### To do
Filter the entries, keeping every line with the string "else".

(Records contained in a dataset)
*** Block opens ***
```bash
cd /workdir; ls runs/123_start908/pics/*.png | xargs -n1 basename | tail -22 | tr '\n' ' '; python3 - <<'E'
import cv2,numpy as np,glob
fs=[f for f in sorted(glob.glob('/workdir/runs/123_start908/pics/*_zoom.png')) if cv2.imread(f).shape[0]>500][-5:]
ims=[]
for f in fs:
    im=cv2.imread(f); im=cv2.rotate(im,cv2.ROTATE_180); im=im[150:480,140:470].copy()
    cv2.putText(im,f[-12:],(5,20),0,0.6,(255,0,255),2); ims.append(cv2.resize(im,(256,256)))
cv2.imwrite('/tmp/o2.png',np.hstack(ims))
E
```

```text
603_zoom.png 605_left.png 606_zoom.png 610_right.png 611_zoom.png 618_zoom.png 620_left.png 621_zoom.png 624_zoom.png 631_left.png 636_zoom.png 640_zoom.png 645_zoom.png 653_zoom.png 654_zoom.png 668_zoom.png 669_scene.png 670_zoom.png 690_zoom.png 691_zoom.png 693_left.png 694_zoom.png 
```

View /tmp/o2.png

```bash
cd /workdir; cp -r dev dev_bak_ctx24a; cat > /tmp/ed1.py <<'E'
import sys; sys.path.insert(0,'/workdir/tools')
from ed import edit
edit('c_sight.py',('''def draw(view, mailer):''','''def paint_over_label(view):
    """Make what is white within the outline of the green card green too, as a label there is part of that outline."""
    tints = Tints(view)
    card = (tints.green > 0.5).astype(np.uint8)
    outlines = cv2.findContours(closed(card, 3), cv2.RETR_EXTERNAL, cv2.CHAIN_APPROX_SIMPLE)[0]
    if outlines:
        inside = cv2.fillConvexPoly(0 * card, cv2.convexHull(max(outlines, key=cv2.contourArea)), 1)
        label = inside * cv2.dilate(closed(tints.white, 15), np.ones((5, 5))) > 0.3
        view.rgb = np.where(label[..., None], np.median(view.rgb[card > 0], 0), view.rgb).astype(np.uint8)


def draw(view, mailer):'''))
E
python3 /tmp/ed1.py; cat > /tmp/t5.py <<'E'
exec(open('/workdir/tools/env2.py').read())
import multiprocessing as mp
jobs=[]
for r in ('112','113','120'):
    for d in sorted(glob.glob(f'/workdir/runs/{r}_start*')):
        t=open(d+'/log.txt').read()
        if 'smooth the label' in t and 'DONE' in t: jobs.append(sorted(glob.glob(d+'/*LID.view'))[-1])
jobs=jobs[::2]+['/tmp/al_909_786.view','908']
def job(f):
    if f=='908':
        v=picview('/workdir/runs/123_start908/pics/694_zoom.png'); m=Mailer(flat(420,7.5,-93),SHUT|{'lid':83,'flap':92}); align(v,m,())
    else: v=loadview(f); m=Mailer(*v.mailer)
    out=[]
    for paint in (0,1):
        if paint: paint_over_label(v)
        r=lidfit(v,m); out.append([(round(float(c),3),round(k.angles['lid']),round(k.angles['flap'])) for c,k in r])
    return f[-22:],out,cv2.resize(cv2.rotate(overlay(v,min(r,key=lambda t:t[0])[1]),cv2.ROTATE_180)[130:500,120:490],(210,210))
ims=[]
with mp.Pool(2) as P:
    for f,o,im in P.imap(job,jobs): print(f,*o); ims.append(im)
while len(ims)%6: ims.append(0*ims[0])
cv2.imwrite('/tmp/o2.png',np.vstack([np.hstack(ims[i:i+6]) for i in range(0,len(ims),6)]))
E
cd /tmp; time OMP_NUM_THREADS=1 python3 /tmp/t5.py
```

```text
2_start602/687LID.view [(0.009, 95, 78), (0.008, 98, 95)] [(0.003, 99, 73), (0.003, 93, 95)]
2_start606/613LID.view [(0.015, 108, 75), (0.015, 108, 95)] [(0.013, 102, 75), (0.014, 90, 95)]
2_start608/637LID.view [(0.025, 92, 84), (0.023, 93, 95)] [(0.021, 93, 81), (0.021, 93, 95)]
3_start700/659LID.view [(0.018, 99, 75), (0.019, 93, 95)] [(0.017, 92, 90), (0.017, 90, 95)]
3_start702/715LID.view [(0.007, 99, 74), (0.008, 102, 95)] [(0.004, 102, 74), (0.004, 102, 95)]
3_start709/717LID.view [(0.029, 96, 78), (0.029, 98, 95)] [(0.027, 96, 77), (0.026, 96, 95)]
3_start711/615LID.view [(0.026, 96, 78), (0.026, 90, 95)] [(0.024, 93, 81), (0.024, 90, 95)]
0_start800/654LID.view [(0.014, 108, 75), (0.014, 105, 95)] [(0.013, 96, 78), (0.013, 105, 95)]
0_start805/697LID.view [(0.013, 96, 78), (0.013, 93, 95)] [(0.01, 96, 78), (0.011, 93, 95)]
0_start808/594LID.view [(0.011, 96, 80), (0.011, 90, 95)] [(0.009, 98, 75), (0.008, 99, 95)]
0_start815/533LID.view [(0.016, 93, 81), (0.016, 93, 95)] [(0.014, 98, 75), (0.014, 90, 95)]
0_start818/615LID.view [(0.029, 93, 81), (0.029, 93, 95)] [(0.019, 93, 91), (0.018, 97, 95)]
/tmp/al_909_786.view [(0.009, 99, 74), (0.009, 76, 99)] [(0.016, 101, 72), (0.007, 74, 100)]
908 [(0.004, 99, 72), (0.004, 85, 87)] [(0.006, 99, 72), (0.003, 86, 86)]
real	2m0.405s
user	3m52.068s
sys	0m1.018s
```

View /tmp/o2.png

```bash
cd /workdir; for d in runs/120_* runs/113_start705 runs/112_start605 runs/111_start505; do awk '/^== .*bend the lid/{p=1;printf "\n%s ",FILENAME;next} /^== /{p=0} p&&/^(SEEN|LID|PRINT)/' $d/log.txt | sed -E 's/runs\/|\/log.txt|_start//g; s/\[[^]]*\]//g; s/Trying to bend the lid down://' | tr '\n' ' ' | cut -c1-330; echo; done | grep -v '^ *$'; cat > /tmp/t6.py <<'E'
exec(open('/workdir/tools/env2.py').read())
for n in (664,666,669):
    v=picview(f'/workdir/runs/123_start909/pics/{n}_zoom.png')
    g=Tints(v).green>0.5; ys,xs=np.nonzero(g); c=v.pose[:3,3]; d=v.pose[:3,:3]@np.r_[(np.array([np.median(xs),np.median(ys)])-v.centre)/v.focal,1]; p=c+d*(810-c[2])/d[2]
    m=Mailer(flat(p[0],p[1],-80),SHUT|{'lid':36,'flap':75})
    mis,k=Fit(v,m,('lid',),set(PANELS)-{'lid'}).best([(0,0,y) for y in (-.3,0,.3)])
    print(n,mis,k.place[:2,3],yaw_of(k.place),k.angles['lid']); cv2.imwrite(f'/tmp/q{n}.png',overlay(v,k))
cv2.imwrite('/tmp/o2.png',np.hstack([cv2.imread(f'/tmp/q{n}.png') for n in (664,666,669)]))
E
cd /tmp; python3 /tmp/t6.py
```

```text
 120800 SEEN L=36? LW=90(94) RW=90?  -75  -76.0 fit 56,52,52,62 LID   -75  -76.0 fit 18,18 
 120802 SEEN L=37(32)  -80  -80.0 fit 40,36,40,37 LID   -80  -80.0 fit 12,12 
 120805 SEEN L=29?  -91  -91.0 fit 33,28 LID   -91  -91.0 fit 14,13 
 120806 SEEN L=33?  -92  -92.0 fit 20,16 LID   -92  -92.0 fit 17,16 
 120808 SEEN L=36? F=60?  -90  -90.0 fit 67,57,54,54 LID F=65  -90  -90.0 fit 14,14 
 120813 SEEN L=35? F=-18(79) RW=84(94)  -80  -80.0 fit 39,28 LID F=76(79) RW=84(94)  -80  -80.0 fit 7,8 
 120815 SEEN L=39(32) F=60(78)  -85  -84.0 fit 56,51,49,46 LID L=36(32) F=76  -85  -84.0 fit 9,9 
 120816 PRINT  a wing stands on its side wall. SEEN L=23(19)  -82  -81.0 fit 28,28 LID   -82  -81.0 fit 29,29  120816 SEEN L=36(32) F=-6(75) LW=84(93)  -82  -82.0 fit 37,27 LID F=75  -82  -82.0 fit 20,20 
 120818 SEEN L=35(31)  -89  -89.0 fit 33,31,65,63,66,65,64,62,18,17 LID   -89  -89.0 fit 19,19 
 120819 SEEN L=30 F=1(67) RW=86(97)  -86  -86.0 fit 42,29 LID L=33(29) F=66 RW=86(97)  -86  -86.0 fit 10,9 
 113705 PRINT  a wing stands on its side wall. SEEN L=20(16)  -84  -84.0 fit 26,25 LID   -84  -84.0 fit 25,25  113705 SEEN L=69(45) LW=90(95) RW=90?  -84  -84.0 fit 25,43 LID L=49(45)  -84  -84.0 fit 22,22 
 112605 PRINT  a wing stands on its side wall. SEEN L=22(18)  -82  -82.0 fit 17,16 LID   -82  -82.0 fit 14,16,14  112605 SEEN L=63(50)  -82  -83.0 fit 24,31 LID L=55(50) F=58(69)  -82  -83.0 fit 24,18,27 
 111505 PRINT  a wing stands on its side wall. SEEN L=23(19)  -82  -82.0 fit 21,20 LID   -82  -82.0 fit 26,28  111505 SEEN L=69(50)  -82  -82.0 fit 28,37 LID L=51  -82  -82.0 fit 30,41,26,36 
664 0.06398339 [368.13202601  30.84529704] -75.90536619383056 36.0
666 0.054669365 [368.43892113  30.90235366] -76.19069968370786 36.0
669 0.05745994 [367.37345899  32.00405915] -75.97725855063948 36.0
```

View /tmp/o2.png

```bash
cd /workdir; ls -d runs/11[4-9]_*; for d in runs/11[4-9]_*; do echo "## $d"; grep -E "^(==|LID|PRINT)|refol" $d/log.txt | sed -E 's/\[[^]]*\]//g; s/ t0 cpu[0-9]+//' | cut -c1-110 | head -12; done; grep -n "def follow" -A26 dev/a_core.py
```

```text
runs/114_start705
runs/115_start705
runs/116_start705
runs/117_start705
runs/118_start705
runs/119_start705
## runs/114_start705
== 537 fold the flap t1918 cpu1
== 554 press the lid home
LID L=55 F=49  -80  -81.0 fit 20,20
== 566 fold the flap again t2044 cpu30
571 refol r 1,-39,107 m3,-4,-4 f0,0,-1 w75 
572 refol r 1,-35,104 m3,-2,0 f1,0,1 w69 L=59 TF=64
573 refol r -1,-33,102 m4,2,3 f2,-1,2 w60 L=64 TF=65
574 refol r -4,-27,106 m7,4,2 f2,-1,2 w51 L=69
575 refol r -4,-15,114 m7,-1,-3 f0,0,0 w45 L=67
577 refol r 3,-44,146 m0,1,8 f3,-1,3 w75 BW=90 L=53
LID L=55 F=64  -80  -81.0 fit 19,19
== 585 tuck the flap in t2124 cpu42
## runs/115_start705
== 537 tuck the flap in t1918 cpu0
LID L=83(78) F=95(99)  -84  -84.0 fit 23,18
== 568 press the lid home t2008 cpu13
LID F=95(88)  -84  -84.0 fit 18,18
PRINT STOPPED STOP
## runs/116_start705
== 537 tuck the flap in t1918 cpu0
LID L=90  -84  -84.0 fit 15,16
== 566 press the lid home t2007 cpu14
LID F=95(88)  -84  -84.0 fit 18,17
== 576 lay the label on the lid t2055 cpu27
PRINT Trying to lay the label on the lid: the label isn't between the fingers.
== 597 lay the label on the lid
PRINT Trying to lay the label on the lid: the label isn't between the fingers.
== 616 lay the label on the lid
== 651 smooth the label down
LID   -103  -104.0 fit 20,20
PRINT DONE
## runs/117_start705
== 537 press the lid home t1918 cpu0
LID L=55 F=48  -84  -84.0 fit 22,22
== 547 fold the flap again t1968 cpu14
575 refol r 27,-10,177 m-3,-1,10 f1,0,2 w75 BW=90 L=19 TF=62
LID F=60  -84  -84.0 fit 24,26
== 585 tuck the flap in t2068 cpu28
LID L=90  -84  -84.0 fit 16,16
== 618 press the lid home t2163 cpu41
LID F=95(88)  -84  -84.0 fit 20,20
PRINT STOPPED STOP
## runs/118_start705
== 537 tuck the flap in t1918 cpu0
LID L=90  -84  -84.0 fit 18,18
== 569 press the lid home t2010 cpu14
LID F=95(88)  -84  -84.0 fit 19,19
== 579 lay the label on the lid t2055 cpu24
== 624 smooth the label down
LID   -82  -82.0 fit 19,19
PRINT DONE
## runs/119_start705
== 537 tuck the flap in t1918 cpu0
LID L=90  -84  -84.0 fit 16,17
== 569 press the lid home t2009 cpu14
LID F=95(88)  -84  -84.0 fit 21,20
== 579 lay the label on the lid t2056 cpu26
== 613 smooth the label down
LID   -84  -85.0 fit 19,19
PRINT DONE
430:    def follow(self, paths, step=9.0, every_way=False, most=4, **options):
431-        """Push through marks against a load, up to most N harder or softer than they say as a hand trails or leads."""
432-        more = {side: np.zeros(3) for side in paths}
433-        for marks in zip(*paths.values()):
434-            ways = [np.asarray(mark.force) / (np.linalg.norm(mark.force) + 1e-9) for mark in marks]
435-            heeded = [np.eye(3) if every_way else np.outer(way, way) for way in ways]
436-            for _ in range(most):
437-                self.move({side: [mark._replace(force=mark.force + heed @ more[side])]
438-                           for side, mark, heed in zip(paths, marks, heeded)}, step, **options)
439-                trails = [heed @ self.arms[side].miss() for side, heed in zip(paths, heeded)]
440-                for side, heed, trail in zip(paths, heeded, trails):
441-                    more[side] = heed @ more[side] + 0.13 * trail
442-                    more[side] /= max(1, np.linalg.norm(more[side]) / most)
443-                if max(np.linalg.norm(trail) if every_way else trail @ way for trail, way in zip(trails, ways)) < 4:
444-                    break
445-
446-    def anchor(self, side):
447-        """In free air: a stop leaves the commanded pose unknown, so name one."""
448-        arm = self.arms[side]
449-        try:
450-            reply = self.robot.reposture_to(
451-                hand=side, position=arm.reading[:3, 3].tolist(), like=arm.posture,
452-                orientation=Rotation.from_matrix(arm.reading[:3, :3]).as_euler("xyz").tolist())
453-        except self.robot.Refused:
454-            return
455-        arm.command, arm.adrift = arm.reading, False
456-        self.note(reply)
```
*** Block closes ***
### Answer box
    else: v=loadview(f); m=Mailer(*v.mailer)
435-            heeded = [np.eye(3) if every_way else np.outer(way, way) for way in ways]
443-                if max(np.linalg.norm(trail) if every_way else trail @ way for trail, way in zip(trails, ways)) < 4:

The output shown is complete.